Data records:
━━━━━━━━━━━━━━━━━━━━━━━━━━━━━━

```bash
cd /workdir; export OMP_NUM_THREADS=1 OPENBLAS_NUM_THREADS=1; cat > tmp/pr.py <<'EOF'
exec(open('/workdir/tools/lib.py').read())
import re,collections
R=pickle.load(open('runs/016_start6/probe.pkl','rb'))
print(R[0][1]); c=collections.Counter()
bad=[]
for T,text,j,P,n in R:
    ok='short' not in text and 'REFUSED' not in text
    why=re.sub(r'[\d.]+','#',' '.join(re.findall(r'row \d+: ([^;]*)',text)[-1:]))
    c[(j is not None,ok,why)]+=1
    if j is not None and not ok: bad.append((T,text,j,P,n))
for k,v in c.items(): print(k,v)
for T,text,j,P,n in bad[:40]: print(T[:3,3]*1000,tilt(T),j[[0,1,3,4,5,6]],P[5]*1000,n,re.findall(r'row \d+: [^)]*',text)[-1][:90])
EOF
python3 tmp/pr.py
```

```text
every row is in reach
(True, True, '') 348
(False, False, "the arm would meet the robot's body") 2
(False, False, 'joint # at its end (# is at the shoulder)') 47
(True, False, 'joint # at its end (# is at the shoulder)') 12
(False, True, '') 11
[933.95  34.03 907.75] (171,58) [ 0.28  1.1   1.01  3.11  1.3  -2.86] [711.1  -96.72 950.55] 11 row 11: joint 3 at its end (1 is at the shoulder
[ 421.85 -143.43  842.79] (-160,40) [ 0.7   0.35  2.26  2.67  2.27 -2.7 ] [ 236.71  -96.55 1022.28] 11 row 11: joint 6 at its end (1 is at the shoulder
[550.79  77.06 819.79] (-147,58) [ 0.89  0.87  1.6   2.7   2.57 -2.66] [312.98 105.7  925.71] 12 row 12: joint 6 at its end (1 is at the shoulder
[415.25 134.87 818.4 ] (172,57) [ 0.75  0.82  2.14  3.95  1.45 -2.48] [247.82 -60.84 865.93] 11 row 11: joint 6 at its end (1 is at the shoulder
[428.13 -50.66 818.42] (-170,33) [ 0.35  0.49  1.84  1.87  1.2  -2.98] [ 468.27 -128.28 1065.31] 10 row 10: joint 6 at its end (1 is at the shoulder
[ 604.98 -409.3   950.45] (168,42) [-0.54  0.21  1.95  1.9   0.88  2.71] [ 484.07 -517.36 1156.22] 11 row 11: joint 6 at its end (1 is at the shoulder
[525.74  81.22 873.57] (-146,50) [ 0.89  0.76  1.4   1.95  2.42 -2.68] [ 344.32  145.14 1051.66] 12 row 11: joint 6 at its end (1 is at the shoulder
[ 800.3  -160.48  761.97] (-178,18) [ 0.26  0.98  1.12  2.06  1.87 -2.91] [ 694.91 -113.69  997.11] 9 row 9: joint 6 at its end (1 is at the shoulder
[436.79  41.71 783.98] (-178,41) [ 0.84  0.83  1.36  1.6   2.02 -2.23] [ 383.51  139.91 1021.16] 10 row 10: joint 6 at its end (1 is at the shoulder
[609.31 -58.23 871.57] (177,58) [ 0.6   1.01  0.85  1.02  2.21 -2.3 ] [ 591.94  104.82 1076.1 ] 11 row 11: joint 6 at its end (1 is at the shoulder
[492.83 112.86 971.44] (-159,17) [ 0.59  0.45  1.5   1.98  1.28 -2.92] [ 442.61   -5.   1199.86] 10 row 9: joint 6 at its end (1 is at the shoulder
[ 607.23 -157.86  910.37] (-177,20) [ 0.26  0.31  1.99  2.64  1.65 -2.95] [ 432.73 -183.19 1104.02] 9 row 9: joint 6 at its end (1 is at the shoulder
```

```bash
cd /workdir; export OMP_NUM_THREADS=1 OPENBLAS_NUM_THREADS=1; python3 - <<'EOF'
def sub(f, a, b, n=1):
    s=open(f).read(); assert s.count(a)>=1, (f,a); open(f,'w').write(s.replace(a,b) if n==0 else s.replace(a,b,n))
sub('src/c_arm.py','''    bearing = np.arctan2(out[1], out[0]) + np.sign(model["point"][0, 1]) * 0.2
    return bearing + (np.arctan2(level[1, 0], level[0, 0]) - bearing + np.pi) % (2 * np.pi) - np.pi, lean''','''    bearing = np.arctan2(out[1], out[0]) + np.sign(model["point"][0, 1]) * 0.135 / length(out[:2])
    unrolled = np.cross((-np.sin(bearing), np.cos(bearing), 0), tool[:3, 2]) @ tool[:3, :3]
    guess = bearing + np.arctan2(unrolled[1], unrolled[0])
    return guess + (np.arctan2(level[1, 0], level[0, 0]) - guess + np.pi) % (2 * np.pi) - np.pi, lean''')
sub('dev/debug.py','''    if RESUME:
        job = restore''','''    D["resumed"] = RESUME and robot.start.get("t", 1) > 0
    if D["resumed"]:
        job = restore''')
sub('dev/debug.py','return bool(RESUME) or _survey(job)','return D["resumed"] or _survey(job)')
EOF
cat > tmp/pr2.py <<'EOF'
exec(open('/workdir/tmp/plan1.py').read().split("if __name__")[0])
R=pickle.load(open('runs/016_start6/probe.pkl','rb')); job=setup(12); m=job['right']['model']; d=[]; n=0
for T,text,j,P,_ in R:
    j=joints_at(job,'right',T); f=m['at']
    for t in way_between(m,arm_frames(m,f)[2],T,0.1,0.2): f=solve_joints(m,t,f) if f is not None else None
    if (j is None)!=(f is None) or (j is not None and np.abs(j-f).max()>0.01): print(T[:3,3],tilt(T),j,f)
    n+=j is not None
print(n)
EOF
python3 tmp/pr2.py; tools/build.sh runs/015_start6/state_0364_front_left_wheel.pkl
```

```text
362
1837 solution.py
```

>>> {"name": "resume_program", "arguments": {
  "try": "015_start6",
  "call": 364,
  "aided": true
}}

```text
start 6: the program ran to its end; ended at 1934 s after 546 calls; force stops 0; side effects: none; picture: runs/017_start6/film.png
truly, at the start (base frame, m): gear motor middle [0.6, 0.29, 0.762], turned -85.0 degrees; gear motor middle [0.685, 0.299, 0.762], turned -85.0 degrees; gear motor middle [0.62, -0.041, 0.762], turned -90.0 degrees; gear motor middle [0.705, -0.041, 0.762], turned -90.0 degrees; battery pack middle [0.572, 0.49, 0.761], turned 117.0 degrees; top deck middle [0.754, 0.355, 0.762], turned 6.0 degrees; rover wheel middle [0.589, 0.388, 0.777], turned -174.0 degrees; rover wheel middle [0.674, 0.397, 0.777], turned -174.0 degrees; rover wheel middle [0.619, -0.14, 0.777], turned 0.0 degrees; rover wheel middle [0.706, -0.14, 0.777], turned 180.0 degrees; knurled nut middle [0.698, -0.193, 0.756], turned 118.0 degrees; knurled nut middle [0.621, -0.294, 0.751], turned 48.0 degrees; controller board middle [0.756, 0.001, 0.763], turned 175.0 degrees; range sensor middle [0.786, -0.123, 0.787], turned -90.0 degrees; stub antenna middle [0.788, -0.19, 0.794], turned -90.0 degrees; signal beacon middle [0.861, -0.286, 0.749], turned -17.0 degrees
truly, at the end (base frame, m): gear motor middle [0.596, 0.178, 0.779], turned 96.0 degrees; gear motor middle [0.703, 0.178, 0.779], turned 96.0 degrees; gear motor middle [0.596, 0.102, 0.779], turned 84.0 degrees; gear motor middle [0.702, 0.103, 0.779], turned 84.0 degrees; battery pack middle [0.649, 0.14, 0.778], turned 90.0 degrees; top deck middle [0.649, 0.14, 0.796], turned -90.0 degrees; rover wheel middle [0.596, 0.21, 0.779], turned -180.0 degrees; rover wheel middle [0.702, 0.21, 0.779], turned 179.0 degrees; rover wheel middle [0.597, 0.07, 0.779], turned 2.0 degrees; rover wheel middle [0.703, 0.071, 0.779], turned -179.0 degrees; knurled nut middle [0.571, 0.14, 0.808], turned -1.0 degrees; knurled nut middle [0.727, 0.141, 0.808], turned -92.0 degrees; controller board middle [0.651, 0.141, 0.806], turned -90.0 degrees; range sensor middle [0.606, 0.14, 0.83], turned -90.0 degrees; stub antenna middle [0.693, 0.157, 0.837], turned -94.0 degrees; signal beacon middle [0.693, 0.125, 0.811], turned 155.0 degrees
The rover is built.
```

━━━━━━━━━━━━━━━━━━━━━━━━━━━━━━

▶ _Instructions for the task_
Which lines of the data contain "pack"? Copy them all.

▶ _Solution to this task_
truly, at the start (base frame, m): gear motor middle [0.6, 0.29, 0.762], turned -85.0 degrees; gear motor middle [0.685, 0.299, 0.762], turned -85.0 degrees; gear motor middle [0.62, -0.041, 0.762], turned -90.0 degrees; gear motor middle [0.705, -0.041, 0.762], turned -90.0 degrees; battery pack middle [0.572, 0.49, 0.761], turned 117.0 degrees; top deck middle [0.754, 0.355, 0.762], turned 6.0 degrees; rover wheel middle [0.589, 0.388, 0.777], turned -174.0 degrees; rover wheel middle [0.674, 0.397, 0.777], turned -174.0 degrees; rover wheel middle [0.619, -0.14, 0.777], turned 0.0 degrees; rover wheel middle [0.706, -0.14, 0.777], turned 180.0 degrees; knurled nut middle [0.698, -0.193, 0.756], turned 118.0 degrees; knurled nut middle [0.621, -0.294, 0.751], turned 48.0 degrees; controller board middle [0.756, 0.001, 0.763], turned 175.0 degrees; range sensor middle [0.786, -0.123, 0.787], turned -90.0 degrees; stub antenna middle [0.788, -0.19, 0.794], turned -90.0 degrees; signal beacon middle [0.861, -0.286, 0.749], turned -17.0 degrees
truly, at the end (base frame, m): gear motor middle [0.596, 0.178, 0.779], turned 96.0 degrees; gear motor middle [0.703, 0.178, 0.779], turned 96.0 degrees; gear motor middle [0.596, 0.102, 0.779], turned 84.0 degrees; gear motor middle [0.702, 0.103, 0.779], turned 84.0 degrees; battery pack middle [0.649, 0.14, 0.778], turned 90.0 degrees; top deck middle [0.649, 0.14, 0.796], turned -90.0 degrees; rover wheel middle [0.596, 0.21, 0.779], turned -180.0 degrees; rover wheel middle [0.702, 0.21, 0.779], turned 179.0 degrees; rover wheel middle [0.597, 0.07, 0.779], turned 2.0 degrees; rover wheel middle [0.703, 0.071, 0.779], turned -179.0 degrees; knurled nut middle [0.571, 0.14, 0.808], turned -1.0 degrees; knurled nut middle [0.727, 0.141, 0.808], turned -92.0 degrees; controller board middle [0.651, 0.141, 0.806], turned -90.0 degrees; range sensor middle [0.606, 0.14, 0.83], turned -90.0 degrees; stub antenna middle [0.693, 0.157, 0.837], turned -94.0 degrees; signal beacon middle [0.693, 0.125, 0.811], turned 155.0 degrees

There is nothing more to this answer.